33038.33063 We emphasise that, while the Broad Economic Policy Guidelines (BEPGs) are at the centre of the economic policy co-ordination process in the European Union, they are not binding on Member States.

33038.33064 The debate on the 2001 BEPGs was held against the backdrop of a deterioration in the prospects for the global economy, whereas according to the Commission there are now signs of the start of a recovery, although the Commission acknowledges that there are risks of deterioration.
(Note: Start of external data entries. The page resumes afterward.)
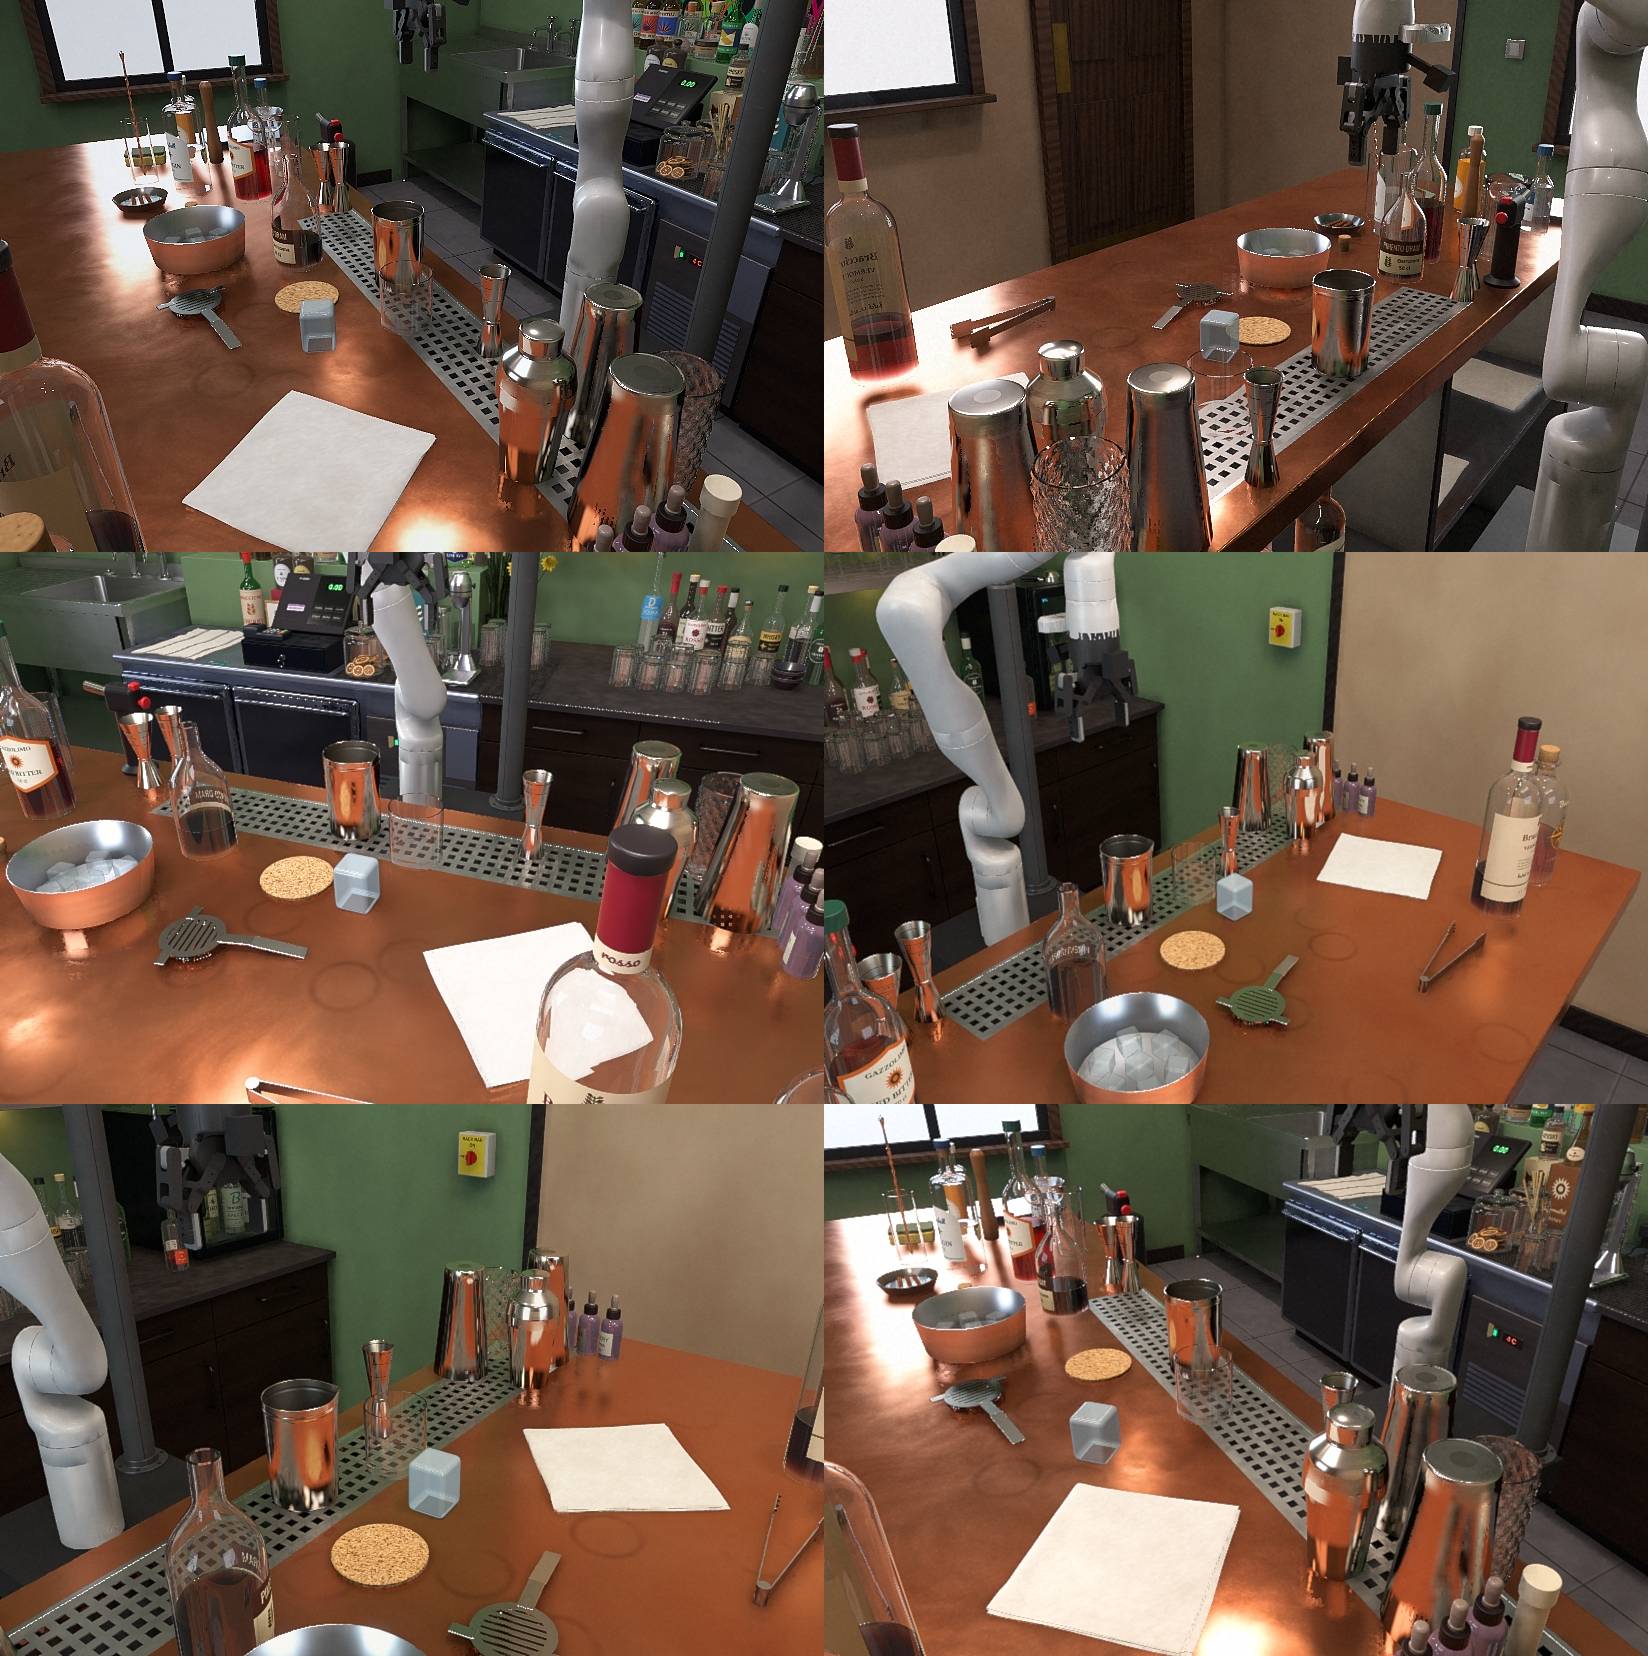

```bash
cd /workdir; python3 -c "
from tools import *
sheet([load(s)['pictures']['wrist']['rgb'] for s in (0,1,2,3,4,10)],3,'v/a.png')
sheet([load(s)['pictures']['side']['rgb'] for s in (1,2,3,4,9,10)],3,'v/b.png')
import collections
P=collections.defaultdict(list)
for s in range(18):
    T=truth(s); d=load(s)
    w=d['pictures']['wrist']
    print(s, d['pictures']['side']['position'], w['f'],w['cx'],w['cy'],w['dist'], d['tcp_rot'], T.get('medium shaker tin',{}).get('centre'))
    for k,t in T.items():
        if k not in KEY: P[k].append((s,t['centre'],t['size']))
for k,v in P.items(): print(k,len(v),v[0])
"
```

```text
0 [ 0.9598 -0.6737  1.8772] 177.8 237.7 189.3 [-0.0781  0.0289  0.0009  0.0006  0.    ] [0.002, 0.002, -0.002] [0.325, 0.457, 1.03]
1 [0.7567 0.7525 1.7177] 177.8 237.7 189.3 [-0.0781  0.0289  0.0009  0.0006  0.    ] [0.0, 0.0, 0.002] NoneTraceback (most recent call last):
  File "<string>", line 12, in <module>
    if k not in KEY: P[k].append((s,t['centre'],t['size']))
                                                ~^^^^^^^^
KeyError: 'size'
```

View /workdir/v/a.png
We are recommending the 2002 BEPGs for debate to provide an opportunity for Members to explore the EU's priorities for economic policies for the medium and long term, especially those relating to the UK.
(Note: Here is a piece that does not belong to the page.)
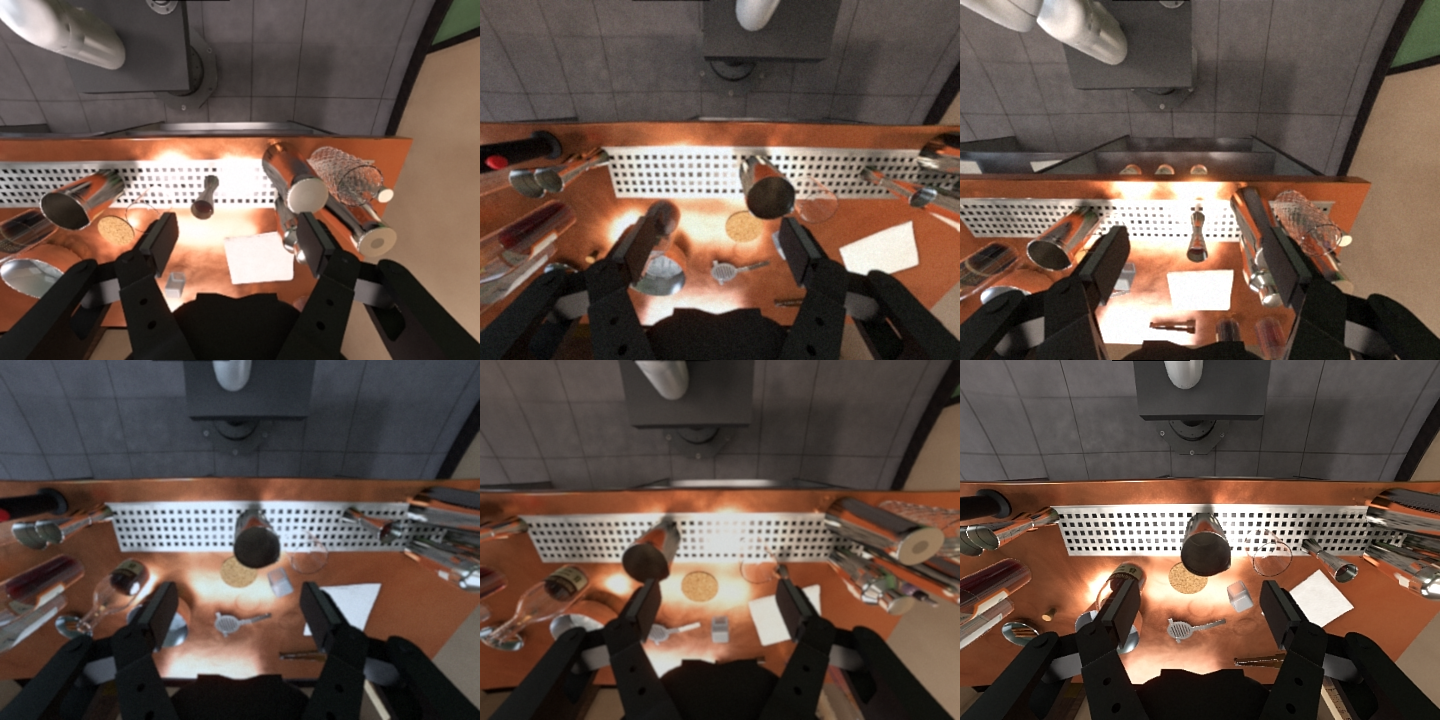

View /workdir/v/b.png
33038.33065 On 10 April 2002 we recommended that the Stability and Convergence Programmes (SCPs) for individual Member States be debated. In view of the importance of budgetary policy to the BEPGs, it would be appropriate to debate the SCPs at the same time as the 2002 BEPGs.
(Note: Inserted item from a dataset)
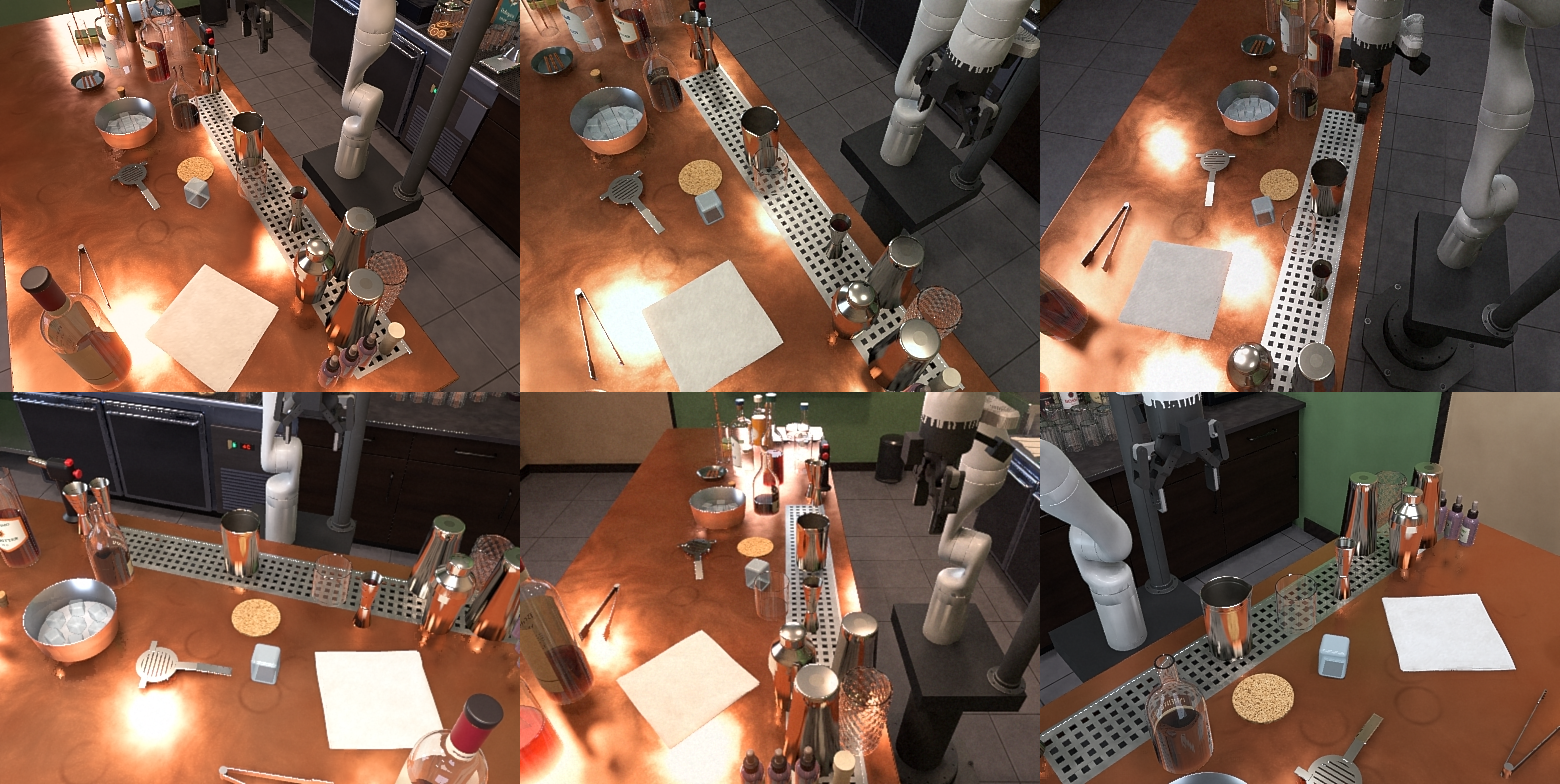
33038.33066 ECOFIN is expected to adopt a draft of the 2002 BEPGs on 4 June 2002. The Seville European Council on 21/22 June will then produce a conclusion on the 2002 BEPGs, before final adoption by ECOFIN. Accordingly, we recommend that a debate be held on the Floor of the House before the Seville European Council on 21/22 June.




















Draft Directive laying down minimum standards on the reception of applicants for asylum in Member States.



Draft Directive laying down minimum standards on the reception of applicants for asylum in Member States.



Draft Directive laying down minimum standards on the reception of applicants for asylum in Member States.


Legal base:

Article 63 EC; consultation; unanimity



Home Office

Basis of consideration:

(b) and (c) EM of 17 May 2002

Previous Committee Report:

(a) HC 152-xxvi (2001-02), paragraph 7 (24 April 2002)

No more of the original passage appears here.